Ворон Хольмгарда - Елизавета Алексеевна Дворецкая
Шрифт:
Интервал:
Закладка:
– Я и обойдусь хорошо. – Его низкий шепот проникал куда-то в самые глубины ее существа и вызывал острое волнение. – Ты же теперь моя… я тебя не обижу… ты очень красивая, и я рад, что у этого здешнего… главного была такая хорошая жена!
По тому, как он держал ее в объятиях – уверенно, но не грубо, – как склонялся, чтобы коснуться лицом ее горла и груди, как тянулся к ее губам с поцелуем, Арнэйд понимала, что он собирается взять ее не силой, как пленницу, а лаской, как муж собственную жену. Но это было немыслимо – он же ей не муж, он никто, чужой человек, захватчик и разоритель!

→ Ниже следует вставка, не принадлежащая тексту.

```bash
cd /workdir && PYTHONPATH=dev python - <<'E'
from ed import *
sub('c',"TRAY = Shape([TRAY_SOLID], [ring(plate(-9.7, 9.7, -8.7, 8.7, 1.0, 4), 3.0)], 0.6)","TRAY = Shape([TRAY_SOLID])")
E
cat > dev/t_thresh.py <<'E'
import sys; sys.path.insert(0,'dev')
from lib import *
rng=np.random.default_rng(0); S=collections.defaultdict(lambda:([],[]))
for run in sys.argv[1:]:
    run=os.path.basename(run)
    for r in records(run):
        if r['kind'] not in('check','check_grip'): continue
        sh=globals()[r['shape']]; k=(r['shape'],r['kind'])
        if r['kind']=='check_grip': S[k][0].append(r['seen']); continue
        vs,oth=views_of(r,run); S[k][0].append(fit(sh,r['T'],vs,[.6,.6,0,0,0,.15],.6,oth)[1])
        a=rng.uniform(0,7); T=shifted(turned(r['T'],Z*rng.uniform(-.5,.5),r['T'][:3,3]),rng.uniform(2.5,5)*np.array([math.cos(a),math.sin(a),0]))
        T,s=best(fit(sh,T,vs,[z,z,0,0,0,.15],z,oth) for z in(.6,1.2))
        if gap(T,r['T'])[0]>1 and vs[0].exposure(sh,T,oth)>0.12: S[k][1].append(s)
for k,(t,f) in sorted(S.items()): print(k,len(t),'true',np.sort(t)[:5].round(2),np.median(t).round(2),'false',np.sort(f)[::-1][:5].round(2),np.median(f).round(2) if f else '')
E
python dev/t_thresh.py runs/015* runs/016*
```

Эйрик наваливался на нее всем телом, и она, погребенная под этим весом и мощью, чувствовала себя беспомощной, как невесомый мотылек. Поневоле она крепко прижимала ладони к его груди, и от этого прикосновения ее трясло, дыхание теснило.
– Вчера в это время мой муж был еще жив! – умоляюще шептала она, отворачивая лицо. – Его дух еще здесь! Неужели ты будешь… принуждать меня, когда он даже не в могиле!
– Да я вовсе не буду тебя принуждать! – Эйрик выпустил ее из рук и отодвинулся. – Оно ж не уйдет. Ты мне вчера рассказала про ту девушку и медведя, как у них было, но я после битвы… немного бываю не в силах.
Арнэйд села и подобрала под себя ноги. Сегодня или завтра – Эйрик был совершенно уверен в своем праве на нее. Ему теперь принадлежит здесь все, и в первую голову – вдова прежнего владыки. Эйрик просто обязан уложить ее к себе в постель, чтобы тем самым вступить в права законного господина Арки-Варежа.
– Но я же не рабыня, я из самого знатного русского рода в Мерямаа! – торопливо зашептала она, стараясь быть убедительной и при этом никого не разбудить. – Мои родичи ведь тебе не враги, Даг – мой отец, Арнор и Вигнир – мои братья. Ты же был у них в Силверволле, сидел с ними за столом. И Свенельд – большой друг нашего рода. Он будет очень недоволен, если ты меня обесчестишь. Мои родичи выкупят меня, когда обо всем узнают. Они будут тебе очень благодарны, если ты сохранишь мою честь.
– Но ты же сама хотела медведя. Я думал, так и надо.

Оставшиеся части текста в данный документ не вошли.